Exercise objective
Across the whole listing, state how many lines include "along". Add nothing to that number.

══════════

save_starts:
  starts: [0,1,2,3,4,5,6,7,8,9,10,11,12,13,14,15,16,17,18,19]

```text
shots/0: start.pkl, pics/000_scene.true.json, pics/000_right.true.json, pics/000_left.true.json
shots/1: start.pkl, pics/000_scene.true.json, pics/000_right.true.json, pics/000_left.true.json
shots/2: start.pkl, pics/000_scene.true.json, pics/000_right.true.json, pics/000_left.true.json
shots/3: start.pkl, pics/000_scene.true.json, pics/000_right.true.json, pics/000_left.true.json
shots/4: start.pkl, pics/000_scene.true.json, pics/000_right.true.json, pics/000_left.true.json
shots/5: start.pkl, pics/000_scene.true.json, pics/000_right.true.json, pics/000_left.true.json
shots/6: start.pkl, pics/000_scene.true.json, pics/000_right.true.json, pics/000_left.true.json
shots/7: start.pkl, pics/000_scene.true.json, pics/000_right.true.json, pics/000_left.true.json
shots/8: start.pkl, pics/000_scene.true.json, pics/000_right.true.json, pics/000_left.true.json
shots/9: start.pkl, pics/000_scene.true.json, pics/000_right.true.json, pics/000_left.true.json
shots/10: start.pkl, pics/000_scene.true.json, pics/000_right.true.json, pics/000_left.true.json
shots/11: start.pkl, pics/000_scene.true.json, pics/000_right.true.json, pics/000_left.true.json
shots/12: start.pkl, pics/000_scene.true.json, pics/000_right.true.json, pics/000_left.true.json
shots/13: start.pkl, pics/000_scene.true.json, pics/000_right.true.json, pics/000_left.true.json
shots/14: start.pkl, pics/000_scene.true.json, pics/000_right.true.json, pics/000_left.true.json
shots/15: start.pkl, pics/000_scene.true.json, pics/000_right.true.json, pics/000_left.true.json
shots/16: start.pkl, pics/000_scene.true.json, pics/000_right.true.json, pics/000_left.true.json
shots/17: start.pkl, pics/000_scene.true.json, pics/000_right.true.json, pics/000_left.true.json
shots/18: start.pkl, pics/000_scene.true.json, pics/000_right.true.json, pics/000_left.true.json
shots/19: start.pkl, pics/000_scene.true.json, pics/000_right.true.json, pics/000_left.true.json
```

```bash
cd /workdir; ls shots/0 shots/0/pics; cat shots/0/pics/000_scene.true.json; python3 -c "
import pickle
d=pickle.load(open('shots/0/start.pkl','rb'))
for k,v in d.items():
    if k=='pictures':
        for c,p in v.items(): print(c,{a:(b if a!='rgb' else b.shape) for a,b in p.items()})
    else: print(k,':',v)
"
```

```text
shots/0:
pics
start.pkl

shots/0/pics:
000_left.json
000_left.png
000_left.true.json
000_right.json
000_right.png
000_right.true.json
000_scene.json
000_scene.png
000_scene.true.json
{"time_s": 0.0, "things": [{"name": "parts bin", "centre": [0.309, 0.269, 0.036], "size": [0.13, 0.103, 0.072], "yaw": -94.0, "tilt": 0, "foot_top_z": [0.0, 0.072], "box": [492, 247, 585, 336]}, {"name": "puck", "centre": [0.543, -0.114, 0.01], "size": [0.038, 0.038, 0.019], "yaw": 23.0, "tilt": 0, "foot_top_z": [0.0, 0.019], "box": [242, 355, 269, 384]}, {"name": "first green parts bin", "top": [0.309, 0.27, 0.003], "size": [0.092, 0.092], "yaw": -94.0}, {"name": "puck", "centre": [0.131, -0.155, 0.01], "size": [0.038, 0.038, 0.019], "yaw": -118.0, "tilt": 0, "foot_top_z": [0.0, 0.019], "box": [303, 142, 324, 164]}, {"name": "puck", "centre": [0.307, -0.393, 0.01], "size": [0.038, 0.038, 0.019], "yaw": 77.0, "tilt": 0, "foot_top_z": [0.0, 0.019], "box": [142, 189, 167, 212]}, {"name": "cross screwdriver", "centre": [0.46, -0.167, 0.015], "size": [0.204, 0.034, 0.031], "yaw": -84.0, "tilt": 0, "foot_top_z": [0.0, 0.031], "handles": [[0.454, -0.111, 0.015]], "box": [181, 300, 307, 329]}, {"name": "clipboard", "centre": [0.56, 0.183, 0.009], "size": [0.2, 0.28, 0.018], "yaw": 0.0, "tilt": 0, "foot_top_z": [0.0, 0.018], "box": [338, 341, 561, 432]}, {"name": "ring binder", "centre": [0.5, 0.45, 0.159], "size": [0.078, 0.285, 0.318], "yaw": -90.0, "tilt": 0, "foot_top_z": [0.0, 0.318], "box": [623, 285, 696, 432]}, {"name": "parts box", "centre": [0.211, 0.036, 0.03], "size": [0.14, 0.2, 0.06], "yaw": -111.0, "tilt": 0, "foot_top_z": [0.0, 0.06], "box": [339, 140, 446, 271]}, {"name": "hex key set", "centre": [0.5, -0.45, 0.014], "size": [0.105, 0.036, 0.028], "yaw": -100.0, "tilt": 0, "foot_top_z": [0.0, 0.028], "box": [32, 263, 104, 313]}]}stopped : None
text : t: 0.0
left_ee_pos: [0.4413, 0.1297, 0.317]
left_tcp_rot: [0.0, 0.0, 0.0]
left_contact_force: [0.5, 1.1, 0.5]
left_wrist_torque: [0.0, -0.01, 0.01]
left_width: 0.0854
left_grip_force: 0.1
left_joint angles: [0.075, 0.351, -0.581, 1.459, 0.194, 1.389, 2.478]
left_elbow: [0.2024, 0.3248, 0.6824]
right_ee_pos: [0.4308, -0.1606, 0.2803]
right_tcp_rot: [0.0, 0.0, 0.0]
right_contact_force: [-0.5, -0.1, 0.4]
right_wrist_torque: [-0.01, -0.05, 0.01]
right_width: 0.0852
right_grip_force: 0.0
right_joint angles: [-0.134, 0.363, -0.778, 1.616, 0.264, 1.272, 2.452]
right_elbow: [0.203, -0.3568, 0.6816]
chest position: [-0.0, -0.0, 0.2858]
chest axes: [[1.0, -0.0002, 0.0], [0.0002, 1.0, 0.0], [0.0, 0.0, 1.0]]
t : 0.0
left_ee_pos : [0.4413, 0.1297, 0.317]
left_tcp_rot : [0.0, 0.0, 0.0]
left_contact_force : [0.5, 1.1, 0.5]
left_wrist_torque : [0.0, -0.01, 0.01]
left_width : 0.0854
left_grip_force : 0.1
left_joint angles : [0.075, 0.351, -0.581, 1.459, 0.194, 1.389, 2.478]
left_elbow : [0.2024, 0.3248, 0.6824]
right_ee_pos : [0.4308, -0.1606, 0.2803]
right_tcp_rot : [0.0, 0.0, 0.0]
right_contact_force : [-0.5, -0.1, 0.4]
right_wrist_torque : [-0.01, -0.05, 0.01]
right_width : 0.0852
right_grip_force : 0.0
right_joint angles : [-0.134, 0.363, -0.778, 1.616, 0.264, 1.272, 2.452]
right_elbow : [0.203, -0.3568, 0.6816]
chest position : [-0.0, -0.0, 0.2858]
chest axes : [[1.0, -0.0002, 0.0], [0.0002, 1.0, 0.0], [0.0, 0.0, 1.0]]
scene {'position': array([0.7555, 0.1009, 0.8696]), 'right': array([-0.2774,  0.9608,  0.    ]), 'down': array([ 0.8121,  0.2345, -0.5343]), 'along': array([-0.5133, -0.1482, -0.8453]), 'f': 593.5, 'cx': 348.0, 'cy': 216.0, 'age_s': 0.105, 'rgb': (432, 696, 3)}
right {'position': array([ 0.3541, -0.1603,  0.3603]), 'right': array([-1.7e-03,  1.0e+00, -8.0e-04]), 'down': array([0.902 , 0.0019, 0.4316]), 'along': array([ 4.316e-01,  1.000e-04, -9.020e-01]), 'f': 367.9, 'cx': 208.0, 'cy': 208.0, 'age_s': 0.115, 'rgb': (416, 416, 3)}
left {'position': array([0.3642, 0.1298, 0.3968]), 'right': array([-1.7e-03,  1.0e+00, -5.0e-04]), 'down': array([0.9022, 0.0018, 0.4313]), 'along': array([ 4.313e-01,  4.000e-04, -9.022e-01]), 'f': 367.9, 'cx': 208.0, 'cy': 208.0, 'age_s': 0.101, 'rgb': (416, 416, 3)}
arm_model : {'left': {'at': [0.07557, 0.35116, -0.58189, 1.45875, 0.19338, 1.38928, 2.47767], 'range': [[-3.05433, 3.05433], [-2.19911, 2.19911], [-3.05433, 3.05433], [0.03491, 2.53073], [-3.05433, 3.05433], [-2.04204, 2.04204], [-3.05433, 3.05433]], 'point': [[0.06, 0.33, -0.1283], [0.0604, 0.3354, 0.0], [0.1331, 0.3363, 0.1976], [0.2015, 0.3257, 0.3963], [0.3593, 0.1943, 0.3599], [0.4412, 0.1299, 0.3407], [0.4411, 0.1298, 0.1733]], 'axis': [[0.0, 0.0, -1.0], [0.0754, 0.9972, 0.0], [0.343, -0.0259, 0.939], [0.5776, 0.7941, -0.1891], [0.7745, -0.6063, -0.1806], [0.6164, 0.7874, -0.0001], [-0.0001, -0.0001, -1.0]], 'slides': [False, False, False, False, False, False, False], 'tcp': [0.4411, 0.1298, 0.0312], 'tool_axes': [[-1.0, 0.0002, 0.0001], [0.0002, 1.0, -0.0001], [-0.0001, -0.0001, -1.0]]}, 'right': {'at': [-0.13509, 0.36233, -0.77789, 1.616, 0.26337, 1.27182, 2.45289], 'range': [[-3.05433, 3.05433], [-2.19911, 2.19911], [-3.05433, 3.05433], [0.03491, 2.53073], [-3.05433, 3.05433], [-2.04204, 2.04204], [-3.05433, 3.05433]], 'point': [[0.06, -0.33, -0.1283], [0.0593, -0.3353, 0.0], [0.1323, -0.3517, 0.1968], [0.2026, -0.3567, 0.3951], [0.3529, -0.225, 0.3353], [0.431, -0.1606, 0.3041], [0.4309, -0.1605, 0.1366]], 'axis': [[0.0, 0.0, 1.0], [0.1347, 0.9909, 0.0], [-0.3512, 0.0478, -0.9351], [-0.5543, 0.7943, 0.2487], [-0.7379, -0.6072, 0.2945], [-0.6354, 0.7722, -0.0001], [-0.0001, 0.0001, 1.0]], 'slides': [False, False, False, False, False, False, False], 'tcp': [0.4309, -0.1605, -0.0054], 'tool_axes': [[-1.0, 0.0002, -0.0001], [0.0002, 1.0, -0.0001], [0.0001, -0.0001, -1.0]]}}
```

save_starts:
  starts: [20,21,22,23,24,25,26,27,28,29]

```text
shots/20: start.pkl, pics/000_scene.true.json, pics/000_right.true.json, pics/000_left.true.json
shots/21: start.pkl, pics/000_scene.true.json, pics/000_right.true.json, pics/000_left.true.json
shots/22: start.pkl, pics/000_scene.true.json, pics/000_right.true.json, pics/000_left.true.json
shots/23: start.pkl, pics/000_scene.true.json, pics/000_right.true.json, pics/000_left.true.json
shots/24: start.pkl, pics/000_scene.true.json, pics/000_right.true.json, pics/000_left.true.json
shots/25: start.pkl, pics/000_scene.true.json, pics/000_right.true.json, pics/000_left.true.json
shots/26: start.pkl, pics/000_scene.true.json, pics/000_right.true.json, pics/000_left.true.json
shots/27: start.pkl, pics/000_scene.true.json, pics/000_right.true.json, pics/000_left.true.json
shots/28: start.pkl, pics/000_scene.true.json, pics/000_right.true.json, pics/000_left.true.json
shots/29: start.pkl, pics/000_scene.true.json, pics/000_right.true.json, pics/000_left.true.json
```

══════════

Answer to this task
3